Begin would have had no problem with giving up the Golan, which, according to this map, also does not belong to the country. But he was captivated by Ariel Sharon, who seduced him to invade Lebanon in order to annihilate the PLO, hiding from him his second objective: to knock out Syria. (As is well known, both objectives failed.)
In the meantime, a new generation has grown up, one that does not know Jabotinsky and his map. In the consciousness of the Israeli Right, a new map has taken shape: the East Bank of the Jordan has been taken out, the Golan has been put in. But in its center there lies, as always, the West Bank.
The Paradox of Place
Before the Six-Day War, the British historian of the Crusades, Steven Runciman, told me that we live in a paradox: “Israel was founded in the land that once belonged to the Philistines, while the Palestinians, who got their name from the Philistines, live in the land that belonged to the ancient Kingdom of Israel.” The borders between the State of Israel, the West Bank and the Gaza Strip were laid down by the war of 1948.

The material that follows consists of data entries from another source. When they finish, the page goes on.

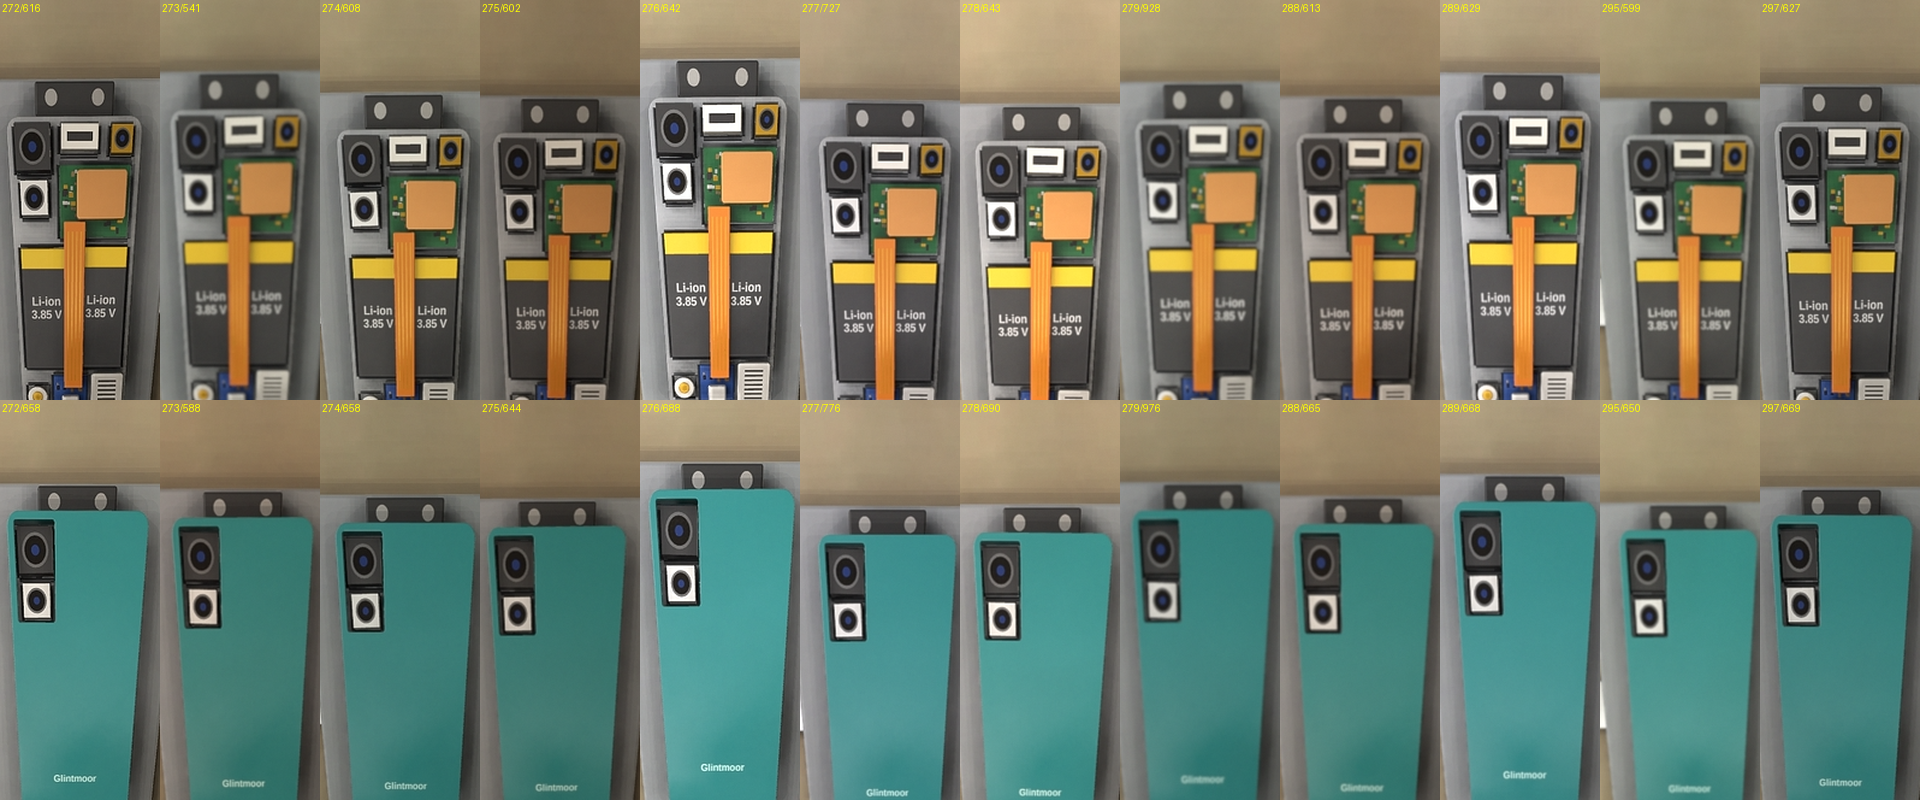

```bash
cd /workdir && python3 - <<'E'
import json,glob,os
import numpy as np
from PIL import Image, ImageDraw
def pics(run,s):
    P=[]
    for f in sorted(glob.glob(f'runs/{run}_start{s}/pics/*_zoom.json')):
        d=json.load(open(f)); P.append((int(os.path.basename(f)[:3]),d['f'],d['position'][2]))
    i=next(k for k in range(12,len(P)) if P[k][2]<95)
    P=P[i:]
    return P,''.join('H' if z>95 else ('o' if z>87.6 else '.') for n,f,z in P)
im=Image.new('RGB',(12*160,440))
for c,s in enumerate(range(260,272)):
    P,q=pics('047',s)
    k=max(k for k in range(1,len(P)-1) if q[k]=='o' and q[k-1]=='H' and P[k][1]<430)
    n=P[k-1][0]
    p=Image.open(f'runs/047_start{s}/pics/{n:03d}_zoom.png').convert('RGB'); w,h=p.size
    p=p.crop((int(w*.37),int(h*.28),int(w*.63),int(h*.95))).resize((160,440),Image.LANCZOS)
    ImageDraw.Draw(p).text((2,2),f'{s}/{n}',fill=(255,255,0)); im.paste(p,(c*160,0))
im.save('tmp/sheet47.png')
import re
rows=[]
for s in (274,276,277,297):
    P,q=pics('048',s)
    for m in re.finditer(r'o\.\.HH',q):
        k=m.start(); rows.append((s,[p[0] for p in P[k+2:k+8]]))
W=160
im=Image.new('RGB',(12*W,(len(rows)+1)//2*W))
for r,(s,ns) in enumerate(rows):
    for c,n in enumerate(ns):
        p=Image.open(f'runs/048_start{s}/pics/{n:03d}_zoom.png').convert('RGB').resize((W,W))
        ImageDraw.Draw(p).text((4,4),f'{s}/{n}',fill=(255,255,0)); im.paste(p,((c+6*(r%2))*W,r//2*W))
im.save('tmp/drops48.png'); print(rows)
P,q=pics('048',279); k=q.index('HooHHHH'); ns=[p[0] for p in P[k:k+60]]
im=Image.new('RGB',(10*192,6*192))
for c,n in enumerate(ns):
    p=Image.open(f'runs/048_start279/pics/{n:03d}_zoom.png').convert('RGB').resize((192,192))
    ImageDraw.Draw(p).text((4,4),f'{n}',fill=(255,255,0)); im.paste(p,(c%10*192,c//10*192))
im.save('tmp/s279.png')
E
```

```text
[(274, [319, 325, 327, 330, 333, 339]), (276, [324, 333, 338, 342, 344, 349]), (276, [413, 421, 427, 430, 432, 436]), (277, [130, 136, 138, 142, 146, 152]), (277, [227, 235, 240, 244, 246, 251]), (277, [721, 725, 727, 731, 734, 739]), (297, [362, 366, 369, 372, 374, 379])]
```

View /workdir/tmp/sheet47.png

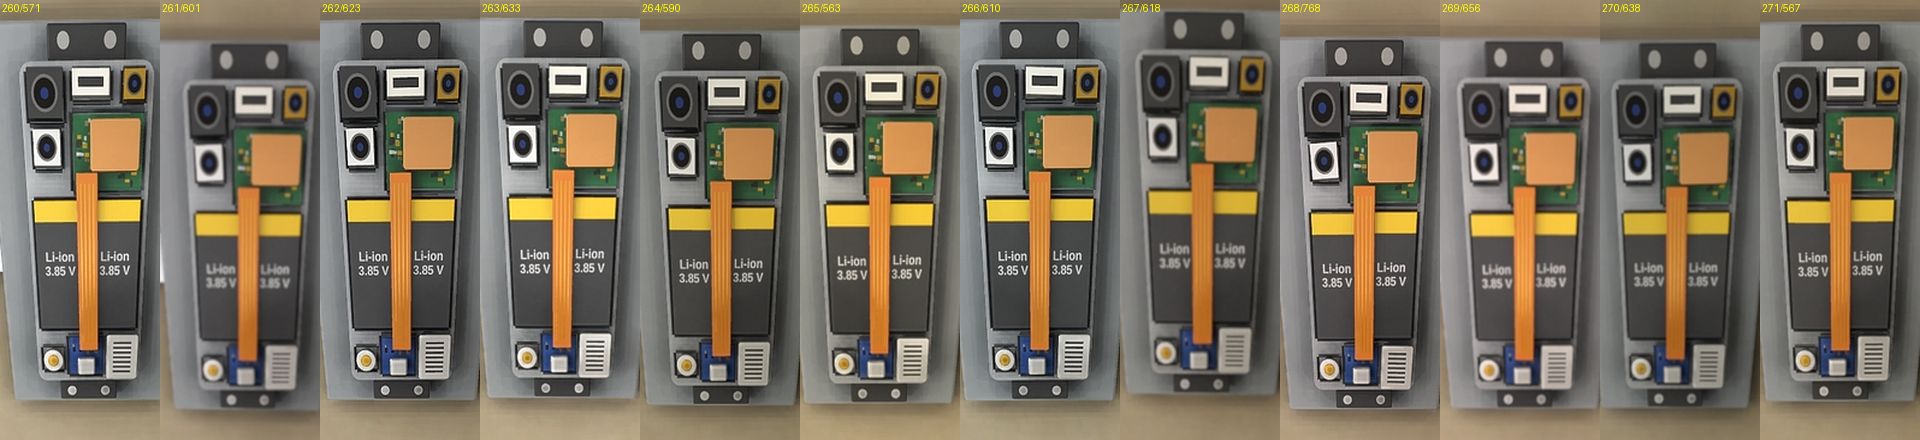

Since then, The State of Israel has been working hard to eliminate this paradox.
Everything significant that is happening nowadays is a part of the Israeli effort to take over the West Bank and to turn it into a part of the State of Israel. All else is but foam on the water.
The pathetic Condoleezza Rice keeps coming and going. Ehud Olmert is formulating a document without content in order to create the illusion of progress towards the creation of a Palestinian state next to Israel. Israeli airplanes bombard a Syrian area in order to eliminate a threat of “weapons of mass destruction”. Israel prepares to bomb or not to bomb nuclear installations in Iran. President Bush is calling for an “international meeting” at an unknown date, with unknown participants for an unknown purpose.
All this is imagined reality. The real reality is unfolding on the ground, every day, every hour: nightly incursions in West Bank towns, frantic building in the settlements, enlargement of the “Israelis only” road network, further additions to the 600 or so existing roadblocks, worsening of the living conditions in the Palestinian ghettos in the West Bank and turning life in the Gaza Strip into hell.
This is the real war: the war for “the whole of the Land of Israel” – a war that has disappeared from public discourse, but that is being waged energetically, far from the eyes of Israelis living only 20 minutes drive from there. The Palestinians are fighting with their meager means but with dogged obduracy.
If a historic compromise between the peoples is not achieved, this war will go on for generations. A boy born today will join the war on his 18th birthday, like the boys born 18 years ago, and his father, like those before him, will bury him.
The Yom Kippur War was only a small episode in this campaign. It was fought in the North and the South, against the Syrians and the Egyptians. The Palestinians were not involved. But no one doubted for a moment that it was a part of the Israeli-Palestinian conflict.